Li L, Xiang Y, Hao J. Biomedical event causal relation extraction with deep knowledge fusion and Roberta-based data augmentation.
Methods 2024;
231:8-14. [PMID:
39241919 DOI:
10.1016/j.ymeth.2024.08.007]
[Citation(s) in RCA: 0] [Impact Index Per Article: 0] [Reference Citation Analysis] [Abstract] [Key Words] [MESH Headings] [Track Full Text] [Journal Information] [Subscribe] [Scholar Register] [Received: 05/30/2024] [Accepted: 08/27/2024] [Indexed: 09/09/2024] Open
Abstract
Biomedical event causal relation extraction (BECRE), as a subtask of biomedical information extraction, aims to extract event causal relation facts from unstructured biomedical texts and plays an essential role in many downstream tasks.
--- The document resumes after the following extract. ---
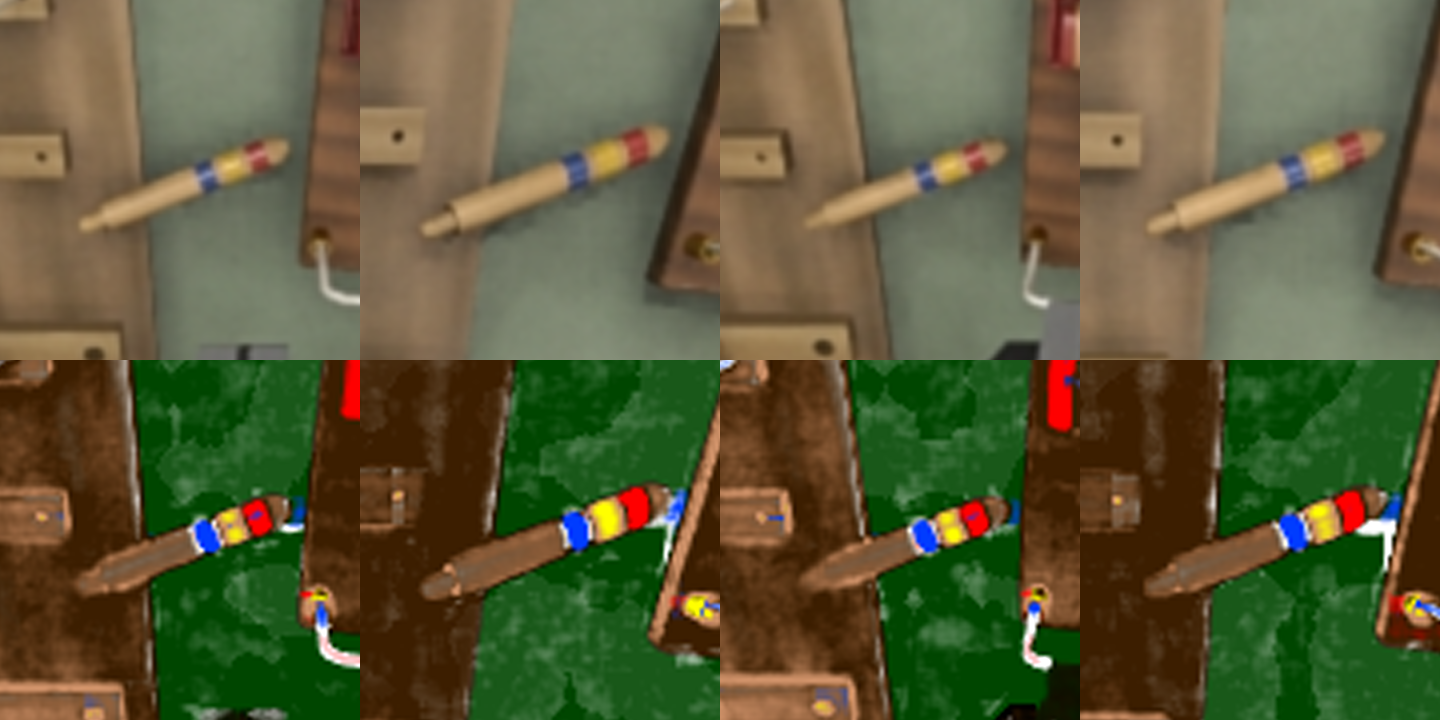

The existing works have two main problems: i) Only shallow features are limited in helping the model establish potential relationships between biomedical events. ii) Using the traditional oversampling method to solve the data imbalance problem of the BECRE tasks ignores the requirements for data diversifying. This paper proposes a novel biomedical event causal relation extraction method to solve the above problems using deep knowledge fusion and Roberta-based data augmentation. To address the first problem, we fuse deep knowledge, including structural event representation and entity relation path, for establishing potential semantic connections between biomedical events. We use the Graph Convolutional Neural network (GCN) and the predicated tensor model to acquire structural event representation, and entity relation paths are encoded based on the external knowledge bases (GTD, CDR, CHR, GDA and UMLS). We introduce the triplet attention mechanism to fuse structural event representation and entity relation path information. Besides, this paper proposes the Roberta-based data augmentation method to address the second problem, some words of biomedical text, except biomedical events, are masked proportionally and randomly, and then pre-trained Roberta generates data instances for the imbalance BECRE dataset. Extensive experimental results on Hahn-Powell's and BioCause datasets confirm that the proposed method achieves state-of-the-art performance compared to current advances.